The San Diego City Council chambers. 

Jul 22 2020

San Diego City Council Will Upgrade Chamber’s Tech

The council is aiming to make it easier for citizens to interact with its members through technology.

Government agencies large and small have had to adapt in response to the coronavirus pandemic, including by using technology to move official meetings online

As agencies plan for their long-term needs and wrestle with the notion that the current pandemic-induced changes will last for a significant period of time, they are investing in meeting technology that will carry them into the future. 

That’s what is happening in Southern California, where the San Diego City Council is planning a large-scale technology upgrade to its chamber. The overall goal, reports The San Diego Union-Tribune, is to “boost public participation and solve some problems caused by the shift to virtual meetings” during the pandemic. 
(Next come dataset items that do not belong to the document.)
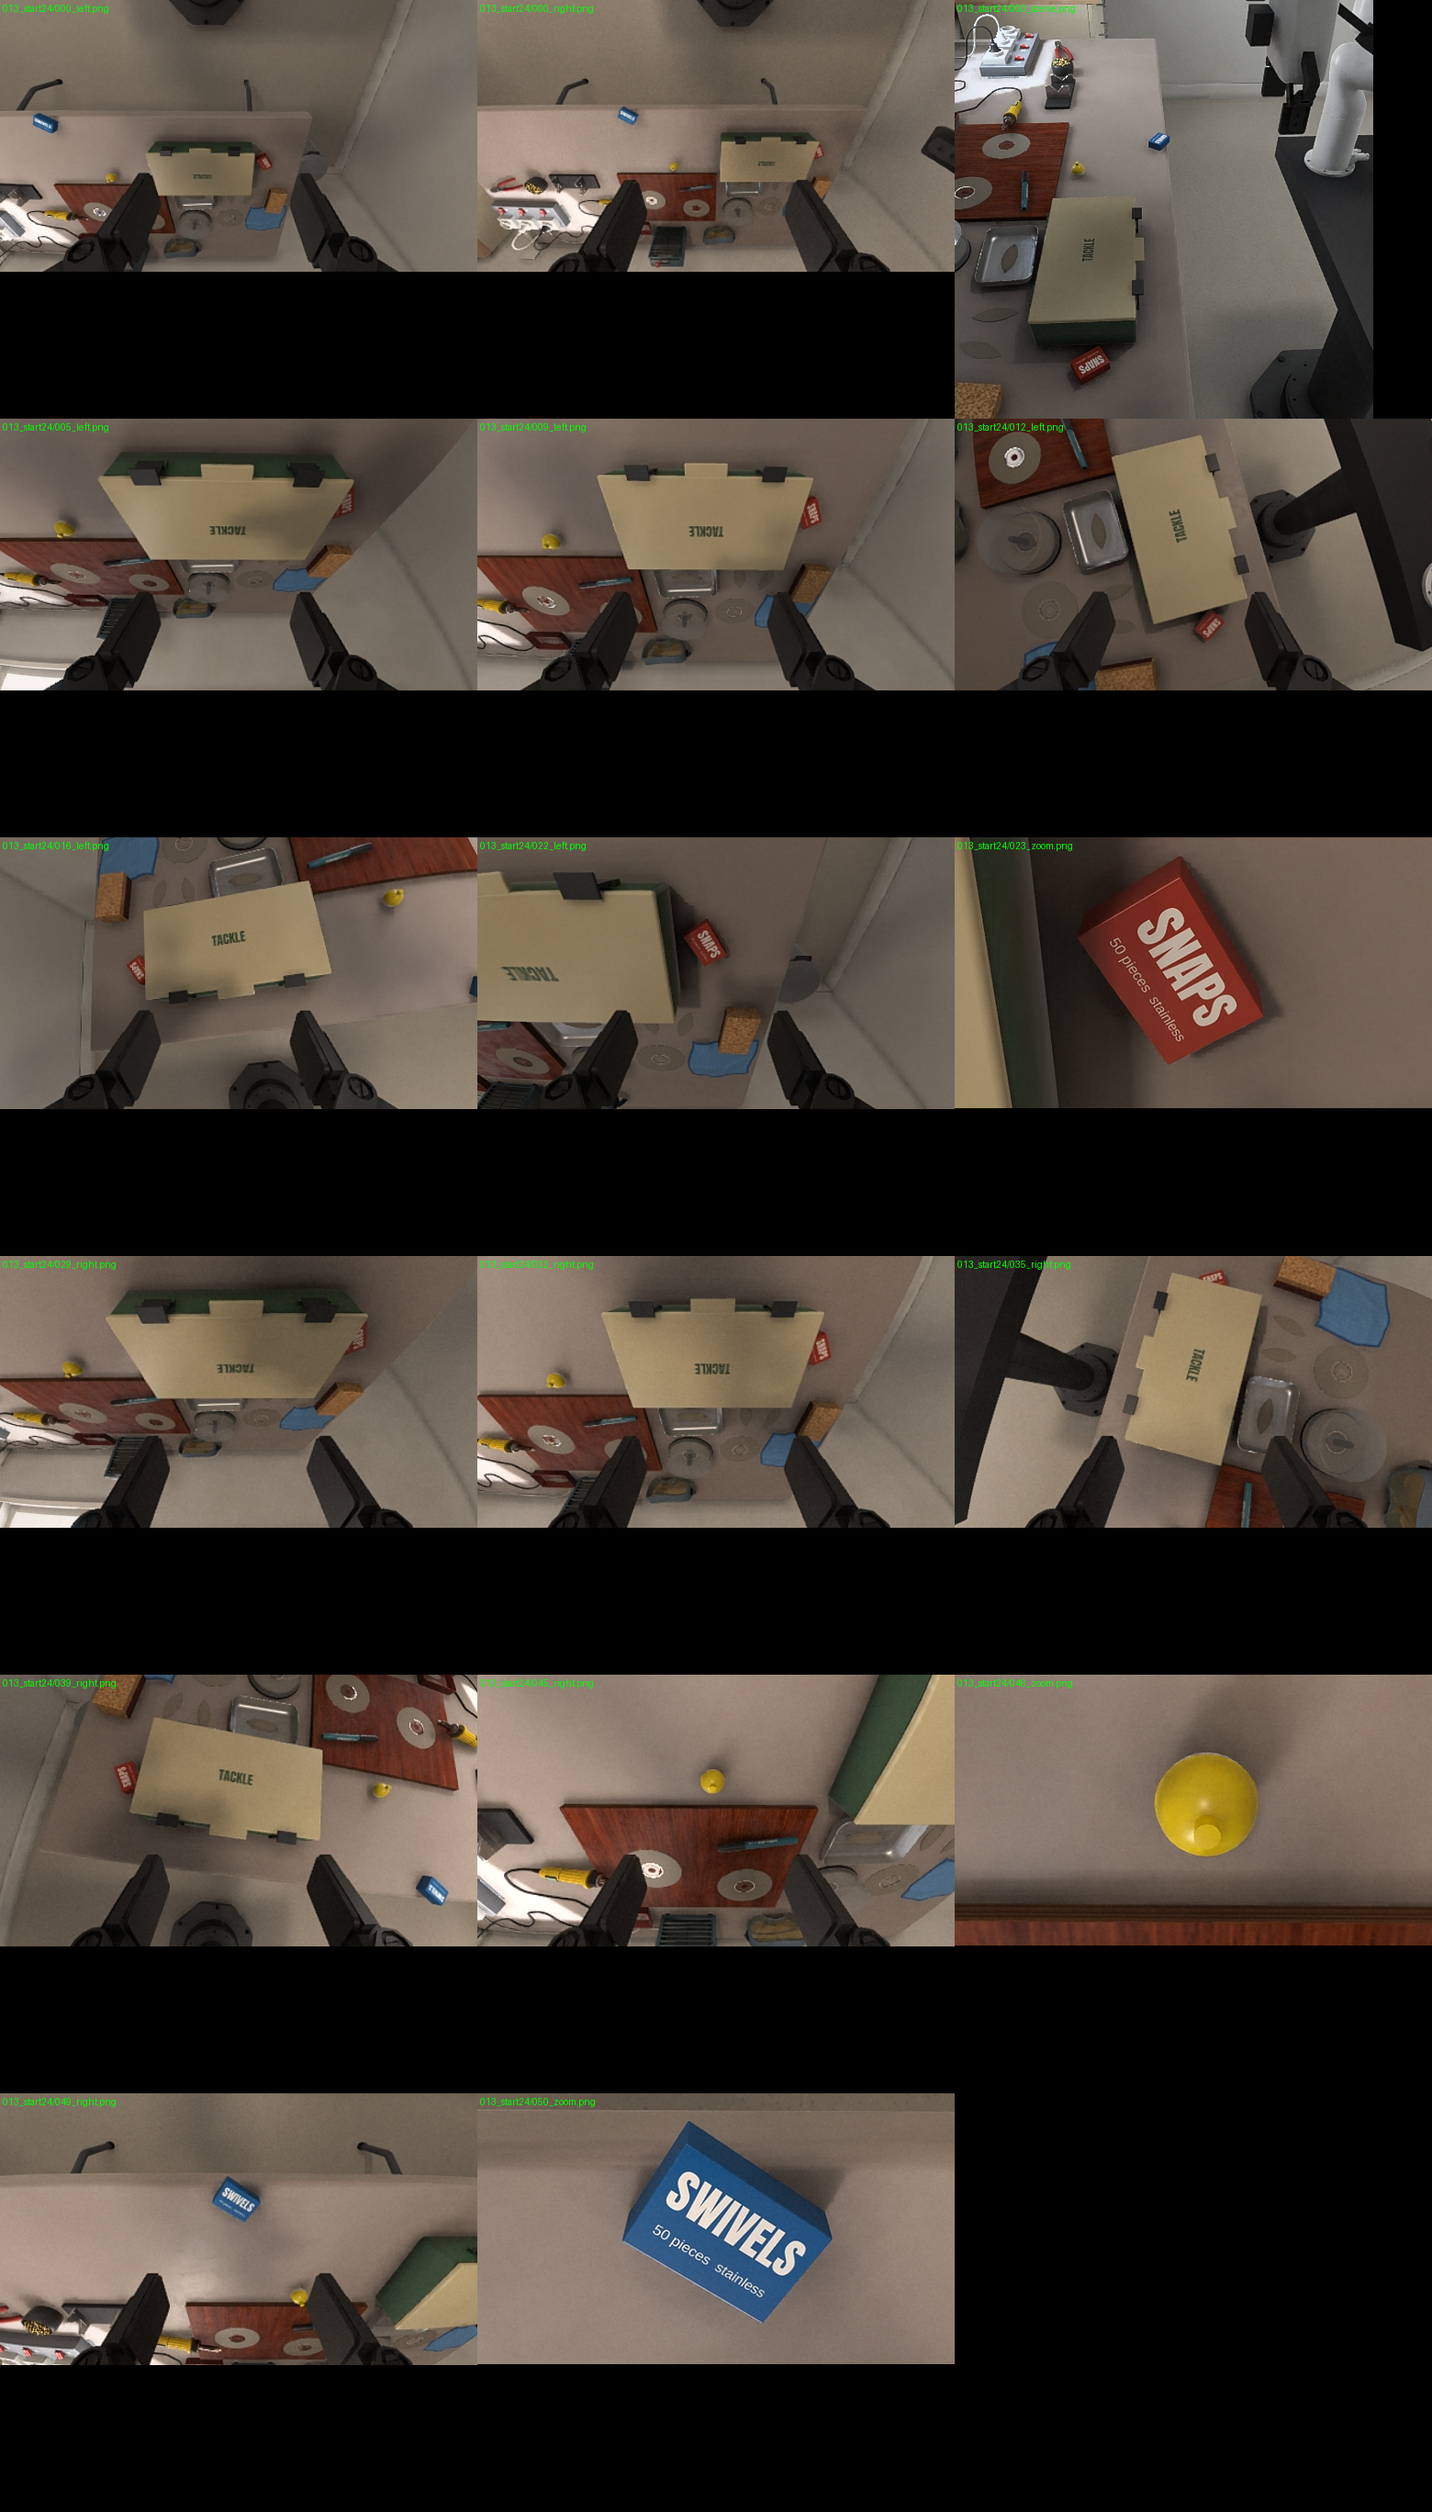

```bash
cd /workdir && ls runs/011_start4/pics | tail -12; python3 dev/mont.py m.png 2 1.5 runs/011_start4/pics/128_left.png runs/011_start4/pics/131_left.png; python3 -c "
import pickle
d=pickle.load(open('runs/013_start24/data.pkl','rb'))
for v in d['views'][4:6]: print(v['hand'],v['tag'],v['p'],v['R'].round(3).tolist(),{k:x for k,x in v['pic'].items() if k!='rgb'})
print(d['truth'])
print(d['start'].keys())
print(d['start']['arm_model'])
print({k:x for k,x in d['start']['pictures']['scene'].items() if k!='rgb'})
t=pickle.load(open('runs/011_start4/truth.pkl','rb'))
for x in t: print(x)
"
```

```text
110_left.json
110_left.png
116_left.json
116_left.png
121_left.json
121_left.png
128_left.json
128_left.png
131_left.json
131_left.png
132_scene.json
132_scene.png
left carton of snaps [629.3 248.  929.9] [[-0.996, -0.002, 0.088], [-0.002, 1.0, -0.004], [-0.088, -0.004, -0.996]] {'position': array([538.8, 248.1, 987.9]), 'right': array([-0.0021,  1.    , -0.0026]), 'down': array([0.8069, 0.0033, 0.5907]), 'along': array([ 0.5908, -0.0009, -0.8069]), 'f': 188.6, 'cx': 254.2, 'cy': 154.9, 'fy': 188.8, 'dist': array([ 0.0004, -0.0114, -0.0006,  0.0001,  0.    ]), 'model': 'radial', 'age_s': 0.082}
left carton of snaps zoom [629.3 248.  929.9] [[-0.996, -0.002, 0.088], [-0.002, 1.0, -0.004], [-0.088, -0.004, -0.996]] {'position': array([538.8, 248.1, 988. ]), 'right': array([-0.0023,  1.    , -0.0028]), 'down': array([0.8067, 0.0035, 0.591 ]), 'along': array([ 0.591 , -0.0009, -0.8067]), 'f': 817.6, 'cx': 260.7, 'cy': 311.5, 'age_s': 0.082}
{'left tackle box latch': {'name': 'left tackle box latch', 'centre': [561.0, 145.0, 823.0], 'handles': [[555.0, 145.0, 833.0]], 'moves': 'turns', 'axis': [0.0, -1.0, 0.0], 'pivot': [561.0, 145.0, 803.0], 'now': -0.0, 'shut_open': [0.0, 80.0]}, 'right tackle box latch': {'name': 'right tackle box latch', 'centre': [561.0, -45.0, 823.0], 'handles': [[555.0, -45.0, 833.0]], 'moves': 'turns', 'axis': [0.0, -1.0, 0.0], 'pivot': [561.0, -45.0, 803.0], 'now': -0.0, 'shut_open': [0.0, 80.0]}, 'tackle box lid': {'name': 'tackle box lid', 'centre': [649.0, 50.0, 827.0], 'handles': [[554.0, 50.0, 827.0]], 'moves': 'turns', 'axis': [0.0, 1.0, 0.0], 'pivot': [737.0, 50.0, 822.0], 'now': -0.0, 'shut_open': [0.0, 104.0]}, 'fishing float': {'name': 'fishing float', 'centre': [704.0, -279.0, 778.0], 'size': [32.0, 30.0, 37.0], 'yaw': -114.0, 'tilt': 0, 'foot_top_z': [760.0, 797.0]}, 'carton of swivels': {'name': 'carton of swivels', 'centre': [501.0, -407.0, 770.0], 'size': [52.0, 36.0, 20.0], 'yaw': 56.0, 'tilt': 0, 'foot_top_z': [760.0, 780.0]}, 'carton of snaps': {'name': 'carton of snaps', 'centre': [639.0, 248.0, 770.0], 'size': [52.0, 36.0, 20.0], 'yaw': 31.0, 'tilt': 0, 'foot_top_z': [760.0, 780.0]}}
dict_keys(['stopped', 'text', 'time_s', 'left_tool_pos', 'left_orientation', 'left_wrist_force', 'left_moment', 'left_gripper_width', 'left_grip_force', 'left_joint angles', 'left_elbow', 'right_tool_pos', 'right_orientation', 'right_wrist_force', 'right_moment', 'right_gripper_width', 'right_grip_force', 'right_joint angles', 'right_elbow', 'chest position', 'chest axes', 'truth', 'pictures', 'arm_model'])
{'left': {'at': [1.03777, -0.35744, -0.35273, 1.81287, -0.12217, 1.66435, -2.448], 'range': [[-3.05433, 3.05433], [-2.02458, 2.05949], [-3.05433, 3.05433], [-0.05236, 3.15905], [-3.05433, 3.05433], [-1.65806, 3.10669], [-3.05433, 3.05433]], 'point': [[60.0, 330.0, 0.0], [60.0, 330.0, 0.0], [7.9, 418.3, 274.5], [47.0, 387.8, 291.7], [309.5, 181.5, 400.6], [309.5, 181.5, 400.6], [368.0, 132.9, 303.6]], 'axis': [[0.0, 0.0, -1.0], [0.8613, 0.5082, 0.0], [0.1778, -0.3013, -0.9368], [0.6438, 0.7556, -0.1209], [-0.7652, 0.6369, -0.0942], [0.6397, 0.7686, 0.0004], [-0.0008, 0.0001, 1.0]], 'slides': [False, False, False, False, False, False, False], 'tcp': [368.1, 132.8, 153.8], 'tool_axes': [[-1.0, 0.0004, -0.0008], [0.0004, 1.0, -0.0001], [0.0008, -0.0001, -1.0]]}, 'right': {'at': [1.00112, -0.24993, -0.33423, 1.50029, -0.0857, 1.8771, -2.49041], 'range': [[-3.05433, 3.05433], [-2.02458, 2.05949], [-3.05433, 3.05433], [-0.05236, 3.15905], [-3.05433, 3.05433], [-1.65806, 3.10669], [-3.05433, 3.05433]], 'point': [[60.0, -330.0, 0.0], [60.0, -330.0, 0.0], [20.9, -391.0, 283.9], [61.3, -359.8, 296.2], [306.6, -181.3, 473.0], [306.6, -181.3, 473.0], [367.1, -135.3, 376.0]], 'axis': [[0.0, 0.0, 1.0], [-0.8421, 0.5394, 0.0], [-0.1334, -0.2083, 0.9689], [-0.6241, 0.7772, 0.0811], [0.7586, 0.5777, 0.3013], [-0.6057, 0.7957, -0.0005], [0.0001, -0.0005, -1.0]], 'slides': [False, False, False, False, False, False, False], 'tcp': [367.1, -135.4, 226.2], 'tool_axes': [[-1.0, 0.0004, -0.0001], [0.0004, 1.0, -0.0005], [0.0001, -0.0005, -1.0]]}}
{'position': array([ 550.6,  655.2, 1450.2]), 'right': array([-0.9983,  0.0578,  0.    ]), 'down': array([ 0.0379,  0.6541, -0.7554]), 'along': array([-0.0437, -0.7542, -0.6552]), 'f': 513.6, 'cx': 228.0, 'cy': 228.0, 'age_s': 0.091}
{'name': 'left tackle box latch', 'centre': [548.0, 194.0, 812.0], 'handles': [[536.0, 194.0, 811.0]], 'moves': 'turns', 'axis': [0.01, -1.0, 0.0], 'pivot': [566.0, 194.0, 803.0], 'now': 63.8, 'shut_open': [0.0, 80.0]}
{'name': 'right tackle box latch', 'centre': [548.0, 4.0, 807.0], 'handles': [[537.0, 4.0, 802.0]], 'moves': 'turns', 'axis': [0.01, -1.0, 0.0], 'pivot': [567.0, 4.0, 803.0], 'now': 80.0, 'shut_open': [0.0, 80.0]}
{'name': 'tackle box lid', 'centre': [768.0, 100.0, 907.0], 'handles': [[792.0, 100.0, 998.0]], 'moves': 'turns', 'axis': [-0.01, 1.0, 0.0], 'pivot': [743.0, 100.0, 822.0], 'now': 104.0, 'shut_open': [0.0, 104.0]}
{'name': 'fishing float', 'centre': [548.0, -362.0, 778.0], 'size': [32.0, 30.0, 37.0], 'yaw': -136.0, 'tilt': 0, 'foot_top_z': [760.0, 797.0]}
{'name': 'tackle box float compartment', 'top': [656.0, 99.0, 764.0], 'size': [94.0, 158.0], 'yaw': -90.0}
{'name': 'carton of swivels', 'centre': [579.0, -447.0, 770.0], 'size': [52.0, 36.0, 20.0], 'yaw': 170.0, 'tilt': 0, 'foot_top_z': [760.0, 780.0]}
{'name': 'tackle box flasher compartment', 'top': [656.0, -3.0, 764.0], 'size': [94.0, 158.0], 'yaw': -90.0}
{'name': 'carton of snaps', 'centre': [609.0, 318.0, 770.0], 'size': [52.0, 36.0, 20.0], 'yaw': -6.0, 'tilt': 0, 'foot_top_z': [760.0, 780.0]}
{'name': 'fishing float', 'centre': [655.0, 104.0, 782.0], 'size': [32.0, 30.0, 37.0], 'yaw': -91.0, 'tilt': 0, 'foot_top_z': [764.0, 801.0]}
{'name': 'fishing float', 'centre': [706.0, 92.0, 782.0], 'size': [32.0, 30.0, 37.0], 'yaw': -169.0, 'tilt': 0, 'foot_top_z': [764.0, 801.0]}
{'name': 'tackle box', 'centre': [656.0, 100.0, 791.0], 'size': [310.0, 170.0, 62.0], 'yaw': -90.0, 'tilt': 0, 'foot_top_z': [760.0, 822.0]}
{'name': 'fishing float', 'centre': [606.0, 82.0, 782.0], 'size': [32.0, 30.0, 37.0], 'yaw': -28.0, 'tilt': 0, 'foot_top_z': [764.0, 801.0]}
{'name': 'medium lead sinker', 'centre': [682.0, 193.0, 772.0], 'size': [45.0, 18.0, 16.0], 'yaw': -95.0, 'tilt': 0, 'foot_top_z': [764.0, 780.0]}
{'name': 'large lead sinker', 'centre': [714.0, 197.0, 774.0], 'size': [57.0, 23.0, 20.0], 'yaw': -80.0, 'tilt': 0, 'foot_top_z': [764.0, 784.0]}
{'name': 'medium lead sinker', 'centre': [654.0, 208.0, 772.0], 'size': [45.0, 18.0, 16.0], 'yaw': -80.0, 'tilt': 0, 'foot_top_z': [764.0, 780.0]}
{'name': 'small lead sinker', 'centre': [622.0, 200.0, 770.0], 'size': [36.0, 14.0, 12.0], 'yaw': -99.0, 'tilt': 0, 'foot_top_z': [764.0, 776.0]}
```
Although the upgrades were planned before the pandemic, recent civil unrest and national protests, the events of the past few months have prompted the council to make some changes to its IT enhancements. City Clerk Elizabeth Maland, who is leading the overhaul, tells the Union-Tribune the key aim of the upgrades is to make it easier for the public to interact with the council in engaging ways. 

“It’s really focused on access to the government,” she says. “It’s about what the next step is in the interaction between the public and the government.” 

San Diego City Council to Get a Major IT Overhaul

The enhancements will include “new lighting, a new sound system, modernized video displays and an upgraded voting system for the council,” the Union-Tribune reports.

The newspaper adds that “Other potential changes may include creating a virtual ‘green room’ for people giving call-in testimony to streamline the process, and a countdown clock so people watching the meetings know when a speaker will be done testifying.” 

Additionally, under the new system, members of the public will be able to bring videos, charts or other items to present during their testimony to the council. Currently, those multimedia pieces must be submitted to Maland in advance of testimony, according to the Union-Tribune.

Closed captioning of meetings will be displayed on a screen at the front of the chambers instead of one at the rear of the room, as it is organized now. The upgrades will also include new headphones for people who are hearing-impaired.

The city hopes to finish the renovations during the council’s August recess, but some of the work might be delayed until December, Maland says.

MORE FROM STATETECH: Find out how agencies can use technology to broadcast meetings more effectively.

There have been clear growing pains as the council shifted to remote meetings during the pandemic, with citizens struggling to know when to call into meetings to provide testimony and when to start speaking. The current system, which was installed in 2005, is also aging and in need of an upgrade

“We have been able to keep the system functional, but it is limited,” Maland says. 

Alan Shark, executive director of the Public Technology Institute, tells StateTech that state and local government bodies should provide video tutorials on how to access virtual meetings and have IT support on hand to troubleshoot problems. He notes that users are likely not as technologically sophisticated as IT staff or some government officials. Agencies also should put their meetings on technology platforms that are easy to use and can be accessed via smartphones and tablets.